King reported that he had heard of several residential basements flooding and that several intersections in town experienced flooding and traffic light power outages. Most road flooding, he said, occurred on the west end of town, at the intersection of Maple Avenue and Follin Lane and along Wolftrap Creek, where the creek runs under Echols Street and again where it runs under Follin Lane. King said traffic signals went out at three intersections — Maple Avenue and Follin Lane, Echols Street and Beulah Road, and Beulah Road and Maple Avenue — which he said the town “quickly got back online.”

The Department of Public Works managed to do most maintenance and repairs during normal work hours, said King, although a few crews were sent out in the evenings to handle the dead traffic lights and to barricade flooded streets.

BY THURSDAY, crews were working to clear debris from the town’s creeks and culverts, as well as from Follin Lane and Echols Street where they cross Wolftrap Creek, and King said he expected the cleanup to be completed by the end of the day.

He also noted that there were some problems with phone lines, particularly at Town Hall and the Community Center, where phones were down on Monday and worked only intermittently on Tuesday.

“We made out pretty well, really, for the amount of rain that we had,” he said.

King said the only flooding he had heard about in a commercial building was in the Starbucks near Maple Avenue and Center Street, another intersection that saw flooding.

Water began coming into the store around 8:30 Sunday night, said Assistant Manager Michelle De St Jean, who added that flooding in the road had also damaged her car, which had been parked nearby on Center Street. The water level in the store reached about a foot deep, she said, and began to ebb within about 45 minutes as the rain subsided.

The Department of Public Works brought sandbags to place in front of the doors to help keep water out.

De St Jean also reported that about four cars were stalled in the intersection in front of the Starbucks that night after attempting to drive through the water that had accumulated there.

The water eventually made its own way out of the store, she said. “After that, we just had some contractors come and do a deep-clean.”

OUTSIDE TOWN, the bridge where the W&OD Trail crosses Piney Branch had to be shut down, although a temporary, makeshift bridge was set up on the horse path that runs parallel to the trail.

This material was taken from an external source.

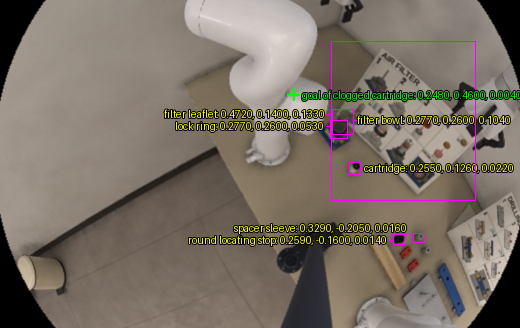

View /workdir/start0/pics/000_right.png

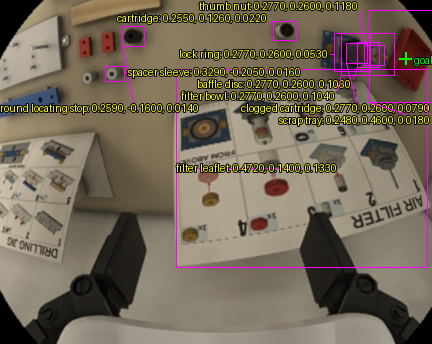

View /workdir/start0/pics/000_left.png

The embankments under the bridge had been held in place by stonework that was built in the 1850s during the construction of the railroad bed on which the trail now sits, said Paul Gilbert, executive director of Northern Virginia Regional Park Authority. Chunks of stone fell from the embankment during the downpour, leaving the bridge unstable.

"The power of the water eroded underneath the stonework, so they could drop down," said Gilbert. "It essentially could collapse at any time." He said Park Authority crews are working to stabilize the bridge and that he expects repairs to take about a month. In the meantime, he said, cyclists and pedestrians can use the temporary bridge on the horse path.

Gilbert noted that the damage to the bridge was the biggest challenge last week's weather presented to the Park Authority.